In the process I, of course, traveled to Puerto Rico and visited him at the hospital. I realized that for him, over the course of maybe 5-6 hours, life had changed DRASTICALLY... let's leave it at that. One day life was normal, the next... life was not the same, not even close. Why am I sharing this story? Well, by taking care of him and by visiting him, I realized real-time that life is just fragile and can take a turn in any given second. Why worry about the things that at the end of the day, bring no value? The ability to walk and run we are all guilty of taking for granted, we're all guilty of being unappreciative and ungrateful about that God-given blessing... here was my stepdad wanting to give everything for the chance of walking again.
It clicked...
The obvious type of ungratefulness is easy, or can be easy, to control. Is a matter of learning to live happily with what we have. The second less obvious type of ungratefulness, the one where we live lives filled with stress and anger for things without true value, is much less easy to control... unless we read and pay close attention to the key for gratefulness shared with us by God and through the Bible. I've always said it and will forever will... the Bible is God's life manual to us. Everything we need to know about God, about living spiritual lives connected with him, and about living and navigating the circumstances of life, are written in that unique and beautiful book. The teachings about living grateful lives are not the exception.

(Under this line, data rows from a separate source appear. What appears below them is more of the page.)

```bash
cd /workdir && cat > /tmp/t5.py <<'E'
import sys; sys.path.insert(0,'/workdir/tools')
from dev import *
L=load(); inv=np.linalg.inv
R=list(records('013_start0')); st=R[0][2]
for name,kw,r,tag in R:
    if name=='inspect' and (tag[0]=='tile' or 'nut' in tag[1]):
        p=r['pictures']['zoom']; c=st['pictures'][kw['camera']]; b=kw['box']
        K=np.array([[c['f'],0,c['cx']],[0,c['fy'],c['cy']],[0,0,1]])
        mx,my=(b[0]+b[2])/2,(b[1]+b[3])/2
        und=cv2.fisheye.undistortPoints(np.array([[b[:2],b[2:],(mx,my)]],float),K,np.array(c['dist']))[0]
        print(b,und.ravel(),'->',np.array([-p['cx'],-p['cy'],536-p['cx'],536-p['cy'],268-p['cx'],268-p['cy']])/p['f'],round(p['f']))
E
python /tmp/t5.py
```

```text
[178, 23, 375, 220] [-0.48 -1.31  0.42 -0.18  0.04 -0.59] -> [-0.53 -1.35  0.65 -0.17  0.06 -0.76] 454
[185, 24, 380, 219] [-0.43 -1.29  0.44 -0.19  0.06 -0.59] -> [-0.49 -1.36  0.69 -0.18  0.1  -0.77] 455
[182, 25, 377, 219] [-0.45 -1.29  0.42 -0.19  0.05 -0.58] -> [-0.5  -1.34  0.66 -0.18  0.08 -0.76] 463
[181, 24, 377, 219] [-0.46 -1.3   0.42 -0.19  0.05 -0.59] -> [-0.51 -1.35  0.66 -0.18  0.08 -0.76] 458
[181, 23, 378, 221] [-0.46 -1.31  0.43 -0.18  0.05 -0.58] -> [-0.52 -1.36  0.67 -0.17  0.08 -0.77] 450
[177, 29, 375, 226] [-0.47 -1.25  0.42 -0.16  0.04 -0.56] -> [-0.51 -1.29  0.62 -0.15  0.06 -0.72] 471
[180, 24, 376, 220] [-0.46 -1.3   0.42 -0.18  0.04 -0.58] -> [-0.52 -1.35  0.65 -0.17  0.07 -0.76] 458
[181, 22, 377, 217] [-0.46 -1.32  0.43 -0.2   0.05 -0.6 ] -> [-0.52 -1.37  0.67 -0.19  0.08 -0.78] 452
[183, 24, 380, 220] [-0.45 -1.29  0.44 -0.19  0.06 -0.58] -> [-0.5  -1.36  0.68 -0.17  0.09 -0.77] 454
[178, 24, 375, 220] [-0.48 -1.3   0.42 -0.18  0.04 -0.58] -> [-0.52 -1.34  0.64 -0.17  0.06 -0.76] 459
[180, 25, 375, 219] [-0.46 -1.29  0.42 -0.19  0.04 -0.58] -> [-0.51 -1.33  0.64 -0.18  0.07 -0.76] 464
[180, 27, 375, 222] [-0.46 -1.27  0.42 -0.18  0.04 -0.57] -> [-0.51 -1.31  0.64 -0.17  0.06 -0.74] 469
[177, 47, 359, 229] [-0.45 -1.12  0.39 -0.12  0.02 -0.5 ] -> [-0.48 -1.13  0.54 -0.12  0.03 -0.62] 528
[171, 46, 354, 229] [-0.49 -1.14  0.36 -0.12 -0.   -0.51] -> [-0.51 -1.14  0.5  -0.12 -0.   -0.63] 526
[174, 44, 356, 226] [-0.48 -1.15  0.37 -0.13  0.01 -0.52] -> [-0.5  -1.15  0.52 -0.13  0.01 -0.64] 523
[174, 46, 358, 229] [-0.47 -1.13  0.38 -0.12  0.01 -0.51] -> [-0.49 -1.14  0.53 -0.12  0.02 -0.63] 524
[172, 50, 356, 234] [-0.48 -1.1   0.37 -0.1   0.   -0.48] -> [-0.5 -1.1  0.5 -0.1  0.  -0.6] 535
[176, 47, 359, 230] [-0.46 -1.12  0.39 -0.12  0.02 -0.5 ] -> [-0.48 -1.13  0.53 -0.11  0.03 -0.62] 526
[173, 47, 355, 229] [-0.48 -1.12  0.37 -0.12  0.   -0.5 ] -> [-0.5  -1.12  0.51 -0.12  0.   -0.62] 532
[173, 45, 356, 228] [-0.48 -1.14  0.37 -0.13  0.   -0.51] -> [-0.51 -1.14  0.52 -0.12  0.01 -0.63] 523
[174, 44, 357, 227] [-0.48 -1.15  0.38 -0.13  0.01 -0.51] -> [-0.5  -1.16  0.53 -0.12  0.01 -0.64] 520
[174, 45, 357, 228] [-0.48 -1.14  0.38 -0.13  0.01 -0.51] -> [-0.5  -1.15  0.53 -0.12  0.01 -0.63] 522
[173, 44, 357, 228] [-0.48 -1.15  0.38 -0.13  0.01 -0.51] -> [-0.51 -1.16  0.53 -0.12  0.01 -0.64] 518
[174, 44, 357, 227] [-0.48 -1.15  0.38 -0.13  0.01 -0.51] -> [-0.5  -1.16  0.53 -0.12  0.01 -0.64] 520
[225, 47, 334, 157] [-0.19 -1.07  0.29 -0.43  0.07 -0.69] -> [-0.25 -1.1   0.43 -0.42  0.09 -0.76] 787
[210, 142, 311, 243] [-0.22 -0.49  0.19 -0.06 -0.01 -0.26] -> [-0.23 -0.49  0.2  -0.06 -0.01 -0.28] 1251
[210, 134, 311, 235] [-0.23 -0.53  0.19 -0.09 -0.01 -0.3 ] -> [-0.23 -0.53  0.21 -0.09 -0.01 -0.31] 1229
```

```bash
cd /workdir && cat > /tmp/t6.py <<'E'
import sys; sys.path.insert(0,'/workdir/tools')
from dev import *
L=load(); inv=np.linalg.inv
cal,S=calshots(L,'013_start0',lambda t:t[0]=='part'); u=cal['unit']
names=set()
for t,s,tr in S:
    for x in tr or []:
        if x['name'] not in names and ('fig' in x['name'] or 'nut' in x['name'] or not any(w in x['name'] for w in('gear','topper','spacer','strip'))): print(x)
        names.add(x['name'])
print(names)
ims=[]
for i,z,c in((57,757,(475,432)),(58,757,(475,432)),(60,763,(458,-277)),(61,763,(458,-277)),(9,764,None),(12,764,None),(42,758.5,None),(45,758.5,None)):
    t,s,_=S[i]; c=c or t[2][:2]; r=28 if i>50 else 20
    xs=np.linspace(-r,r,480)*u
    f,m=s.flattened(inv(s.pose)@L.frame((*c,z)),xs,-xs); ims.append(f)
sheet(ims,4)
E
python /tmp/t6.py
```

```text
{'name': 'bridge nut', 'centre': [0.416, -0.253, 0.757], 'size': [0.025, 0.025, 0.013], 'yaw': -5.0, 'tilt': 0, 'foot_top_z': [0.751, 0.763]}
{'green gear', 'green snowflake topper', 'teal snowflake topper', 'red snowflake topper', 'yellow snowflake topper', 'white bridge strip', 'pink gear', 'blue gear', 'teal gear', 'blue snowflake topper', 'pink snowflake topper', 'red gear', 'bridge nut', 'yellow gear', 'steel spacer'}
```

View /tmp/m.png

Jesus knew exactly what was the cure to ungratefulness and, furthermore, the cure for not living purpose-less lives. Here it is:
"Then the King will say to those on His right hand, ‘Come, you blessed of My Father ,inherit the kingdom prepared for you from the foundation of the world: for I was hungry and you gave Me food; I was thirsty and you gave Me drink; I was a stranger and you took Me in; I was naked and you clothed Me; I was sick and you visited Me; I was in prison and you came to Me.’" - Matthew 25:34-36
Can you see it? It is a known fact that nothing fills the human soul like (aside from God) giving and helping the less fortunate. Is just a feeling like no other; almost as if we were designed and created to be like that... hmmm... we actually were :) Ok, that's the purpose part. What about the gratefulness side? Well, by surrounding yourself with people that you can help and give to, by being that hand that helps, in turn you realize all the things that you're blessed on and don't even know it. Get it? Giving and helping others who find themselves in unfortunate situations not only gives you satisfaction and purpose, but a sense of being blessed beyond imagination and a grateful spirit. Seeing my stepdad in the situation he was in made me realize just how stupid I sometimes am and how I often times takes things for granted that I shouldn't.
Closing...
Friend, sister, brother, family... Only through connecting with God we can develop a genuine and devoted giving character which, in turn, acknowledges His blessings and becomes grateful even for the things that many just take for granted. Life can change in the blink of an eye... connect with God today, let Him show you the way to true gratefulness, and I promise that your life will never be the same.